Another claimant, Chris Hodson, was assessed by Macbean in April and was also found “fit for work”. He is now appealing.

Hodson, who has chronic pain and depression, and previously claimed incapacity benefit, said he noticed that Macbean was behaving strangely during his assessment.

He said: “When I went into the room it was very minty-smelling. She didn’t seem like she was concentrating. She had a blank expression on her face and when I was replying there was no eye contact.”

Hodson said the assessment report written by Macbean was full of inaccuracies.

He said: “I’m angry. It makes me feel like they are playing with people’s lives.”

He and his partner, who have two children, are now falling into serious debt because he has been placed on a lower ESA rate while he appeals.

His partner, Michelle Brammer, said: “We are way below the poverty line and have used up the two hardship payments that we can get through our council as we use it for food which has run out now.”

An Atos spokeswoman said: “We don’t comment on HR [human resources] issues or on individuals. When any HR issue arises we act very swiftly to take the appropriate action.

“There are rigorous checks within the system, with both a rolling and random audit process for our doctors, nurses and physiotherapists.

“We do not make the decision on benefit entitlement and will re-do any assessment that is sent back to us by the decision-makers at DWP before a decision on benefit has been reached.”

When asked if Atos would review all of Macbean’s assessments in the light of her sacking, the spokeswoman said her work would already have been audited as part of normal procedures.

She said: “People dislike the company and the people who work for us. That might skew their judgment on people.

“You are missing what has been happening over the last two or three years.
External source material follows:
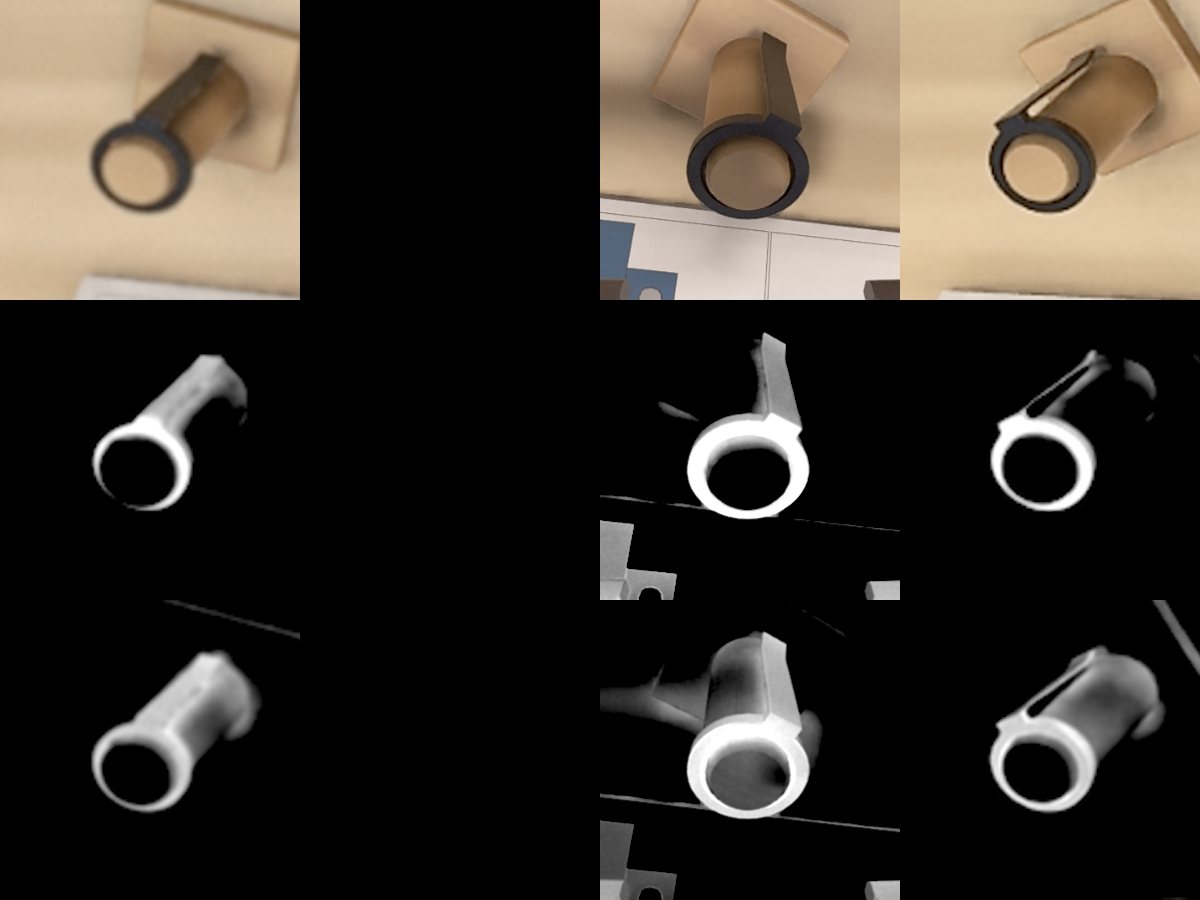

Vilifying every doctor or nurse who works for Atos is unhelpful to them and the people who come in and see them.

“We know she was drunk on one occasion at work, for which she was fired, and that is all I am going to say.”

Asked again if she was going to say whether Atos would review all of Macbean’s assessments, she said: “I am not.”

A DWP spokesman said: “It’s not appropriate for us to comment on an individual case – management of individual HCPs [healthcare professionals] is the responsibility of our provider, Atos.

“However, as part of the monitoring of HCP performance, all Atos HCPs are subject to audit of their work and if and when concerns emerge these will be flagged and dealt with as appropriate.

“People already have the right to provide more medical information and ask for a reconsideration, or to appeal to an independent tribunal. Anyone placed in the work-related activity group will have a date set for their claim to be reviewed.”

An NMC spokeswoman said Macbean was still suspended and that the first review of her case would take place early next year.